05/05/2025 01:50 AST

Saudi-based Al-Etihad Cooperative Insurance Co. has retained its A3 financial strength rating from Moody's, reflecting the firm's strong market position and disciplined underwriting.

Moody's cited several key strengths supporting the rating, including Al-Etihad's solid market position as the Kingdom's eighth-largest insurer, its conservative investment strategy - where high-risk assets represent just 28.2 percent of equity - and its strong capital adequacy.

The agency also highlighted the company's five-year average return on capital of 7.7 percent and a healthy combined ratio of 95.2 percent.

"However, these strengths are partially offset by Al-Etihad's concentration to the Saudi insurance market which has an elevated level of competition, as well as Al-Etihad's concentration to motor and medical insurance, which are the Saudi insurance market's most competitive lines of business," Moody's said.

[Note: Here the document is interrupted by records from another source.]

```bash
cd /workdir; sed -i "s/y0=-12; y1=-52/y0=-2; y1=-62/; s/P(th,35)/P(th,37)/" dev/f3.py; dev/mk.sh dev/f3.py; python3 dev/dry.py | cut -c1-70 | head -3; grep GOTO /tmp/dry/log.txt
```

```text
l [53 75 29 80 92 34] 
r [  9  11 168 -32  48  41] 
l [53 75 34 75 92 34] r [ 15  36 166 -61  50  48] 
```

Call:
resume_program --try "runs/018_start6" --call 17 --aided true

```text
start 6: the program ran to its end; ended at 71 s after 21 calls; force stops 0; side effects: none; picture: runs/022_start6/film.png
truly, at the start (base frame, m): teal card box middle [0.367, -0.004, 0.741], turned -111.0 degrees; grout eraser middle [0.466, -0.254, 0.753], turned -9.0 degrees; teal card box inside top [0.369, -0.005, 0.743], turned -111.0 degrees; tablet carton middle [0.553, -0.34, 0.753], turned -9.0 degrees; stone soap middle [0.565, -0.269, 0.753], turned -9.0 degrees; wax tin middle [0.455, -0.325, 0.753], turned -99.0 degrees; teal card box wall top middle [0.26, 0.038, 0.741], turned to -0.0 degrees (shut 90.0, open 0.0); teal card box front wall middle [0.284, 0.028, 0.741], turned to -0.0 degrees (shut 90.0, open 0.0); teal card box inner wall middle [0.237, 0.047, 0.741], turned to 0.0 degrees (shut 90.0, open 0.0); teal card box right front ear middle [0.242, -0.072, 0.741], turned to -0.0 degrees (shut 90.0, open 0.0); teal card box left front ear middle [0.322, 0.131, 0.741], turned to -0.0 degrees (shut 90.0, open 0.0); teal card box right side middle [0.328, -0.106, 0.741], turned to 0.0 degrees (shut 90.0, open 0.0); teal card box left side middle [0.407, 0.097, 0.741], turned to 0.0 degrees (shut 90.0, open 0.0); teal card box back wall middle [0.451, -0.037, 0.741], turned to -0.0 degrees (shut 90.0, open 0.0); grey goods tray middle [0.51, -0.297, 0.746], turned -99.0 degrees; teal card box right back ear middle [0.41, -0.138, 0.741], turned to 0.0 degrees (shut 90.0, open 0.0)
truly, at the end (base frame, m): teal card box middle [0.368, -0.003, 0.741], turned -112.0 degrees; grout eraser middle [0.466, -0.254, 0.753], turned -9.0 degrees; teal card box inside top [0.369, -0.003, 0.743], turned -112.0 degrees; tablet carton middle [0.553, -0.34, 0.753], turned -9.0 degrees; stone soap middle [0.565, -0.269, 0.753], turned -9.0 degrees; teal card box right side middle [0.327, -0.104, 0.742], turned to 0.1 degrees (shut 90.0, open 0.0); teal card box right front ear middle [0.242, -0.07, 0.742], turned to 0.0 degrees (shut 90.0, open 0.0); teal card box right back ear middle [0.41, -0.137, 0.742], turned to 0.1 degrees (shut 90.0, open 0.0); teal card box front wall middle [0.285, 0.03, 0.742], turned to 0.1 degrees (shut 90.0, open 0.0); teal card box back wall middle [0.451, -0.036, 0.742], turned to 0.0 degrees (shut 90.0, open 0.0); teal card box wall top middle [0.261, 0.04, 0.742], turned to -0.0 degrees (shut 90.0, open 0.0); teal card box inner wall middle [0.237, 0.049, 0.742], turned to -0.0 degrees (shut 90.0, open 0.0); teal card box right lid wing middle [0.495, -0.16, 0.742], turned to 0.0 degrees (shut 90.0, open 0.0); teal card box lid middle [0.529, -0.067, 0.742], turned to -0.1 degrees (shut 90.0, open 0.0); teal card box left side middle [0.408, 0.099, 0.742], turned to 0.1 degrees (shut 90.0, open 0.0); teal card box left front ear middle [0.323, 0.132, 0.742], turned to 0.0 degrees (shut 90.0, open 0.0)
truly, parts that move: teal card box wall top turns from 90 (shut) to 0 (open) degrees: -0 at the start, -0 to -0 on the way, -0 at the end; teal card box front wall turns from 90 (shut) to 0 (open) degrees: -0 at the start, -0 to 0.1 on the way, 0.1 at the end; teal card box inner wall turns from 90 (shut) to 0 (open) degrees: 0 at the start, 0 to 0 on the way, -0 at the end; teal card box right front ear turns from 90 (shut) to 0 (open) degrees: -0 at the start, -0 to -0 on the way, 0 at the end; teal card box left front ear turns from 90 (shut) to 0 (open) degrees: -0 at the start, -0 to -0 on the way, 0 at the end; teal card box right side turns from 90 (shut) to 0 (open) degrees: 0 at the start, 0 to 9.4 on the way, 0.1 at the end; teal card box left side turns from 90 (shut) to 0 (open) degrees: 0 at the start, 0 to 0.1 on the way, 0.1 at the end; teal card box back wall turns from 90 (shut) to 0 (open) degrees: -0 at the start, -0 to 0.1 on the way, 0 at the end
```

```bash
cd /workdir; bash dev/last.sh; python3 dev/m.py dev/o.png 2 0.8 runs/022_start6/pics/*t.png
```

This marks the second consecutive A3 rating for Al-Etihad since August, when Moody's initially assigned the grade, citing similar strengths such as asset quality and profitability. At the time, the agency emphasized the insurer's ability to navigate competitive pressures while maintaining financial resilience.

Al-Etihad, a mid-tier property and casualty insurer, offers a range of commercial and personal insurance products. The A3 rating places the company in the upper-medium grade category, indicating low credit risk and a strong capacity to meet its financial obligations. In its August update, Moody's also affirmed Al-Etihad's Governance Issuer Profile Score of G-2, reflecting its conservative risk management practices and experienced leadership.

The insurer's 2023 financial performance further strengthened its standing, with net profits surging 639 percent year-on-year to SR93.89 million ($25.02 million), driven by increased revenues in the motor insurance segment.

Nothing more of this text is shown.